Oh wow... thats a blast from the past.. Wonder what he's up to?

/me runs off to google


If they want to control it they can create their own repo and distribute it on their website. If it's going in the Linux kernel tree it should not be subject to single-handed decisions by a corporation.


This person can also quit IBM, therefore being subject to no contractual obligation, and then change the "IBM Power SRIOV Virtual NIC Device Driver" entirely free of constraint as long as their code pass review. IBM has no control over the code, only the people it pays to change it.


That's not quite right. If IBM is listed as maintainers for this driver, then any patches would necessarily go through them to end up in the mainline tree. And they could decide to reject patches from the person in question.

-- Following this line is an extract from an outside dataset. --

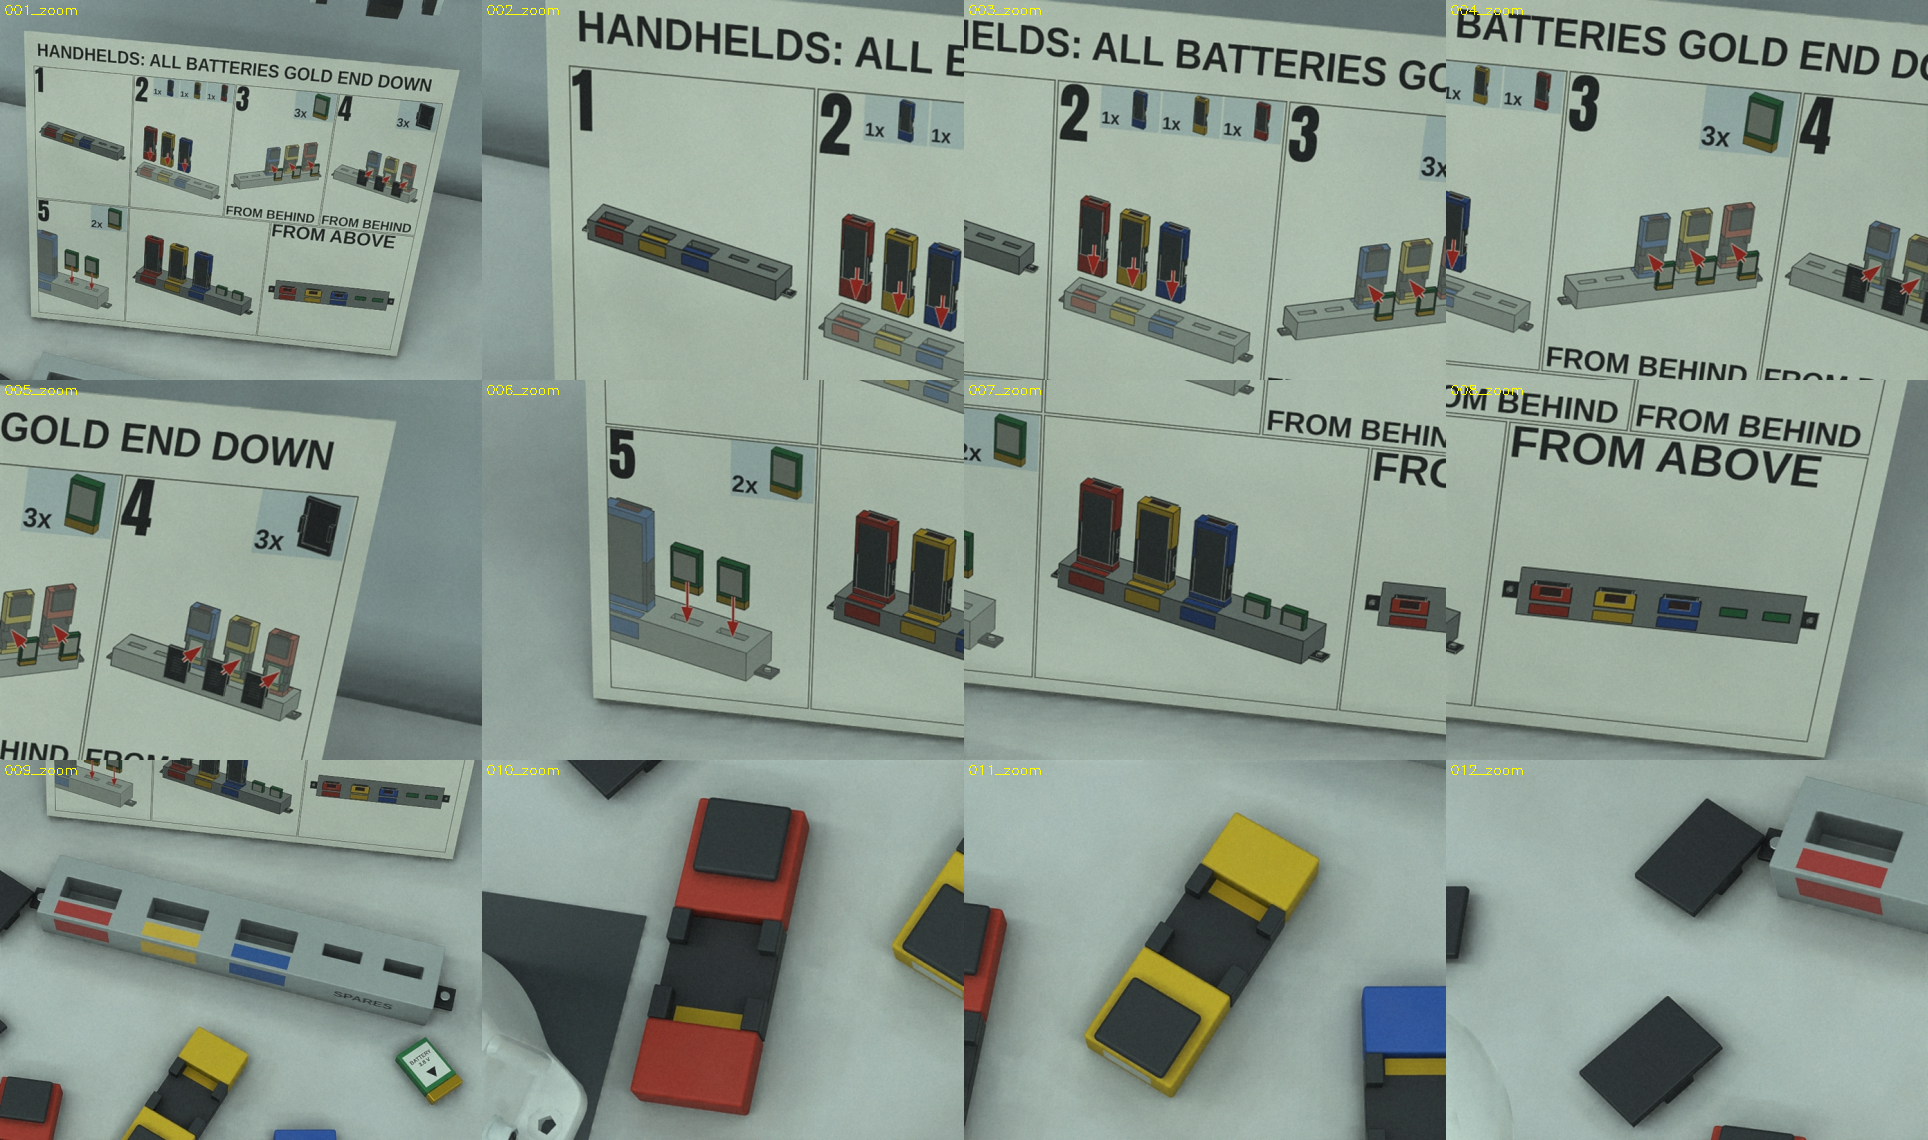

Although if this happened and legitimate code was rejected by IBM, what could happen is a community backlash against IBM as a maintainer and the code could enter that way.


People higher up the directory tree can effectively override subdirectory maintainers, all the way up to Linus at the top.


> This person can also quit IBM, therefore being subject to no contractual obligation, and then change the "IBM Power SRIOV Virtual NIC Device Driver" entirely free

I'd assume the person has received confidential information about the IBM technology in question during his employment. Of course the Linux driver is open source so it cannot be a business secret. But typically there is much more knowledge than just the Linux source code. Using business secrets after your employment is most likely enforcable in many legislations. Damages or criminal charges or both.


That's a fair point about clean room implementation. However, I can see IBM shooting themselves in the foot suing a kernel developer over an email address change, if said developer quits beforehand.

Such an action would only decrease developer goodwill towards IBM. Needless to say, IBM is already not one of the "cool" companies to work for.


not really.

there is this stipulation of using a clean room in which to introduce your idea in order not to be sued for “stealing” intellectual property.

And often times, the same person cannot be used in that clean room.


Nonsensical yes, but it would also be pretty awesome.


That being said, the last thing I would do is work with something related to this company without being paid for it.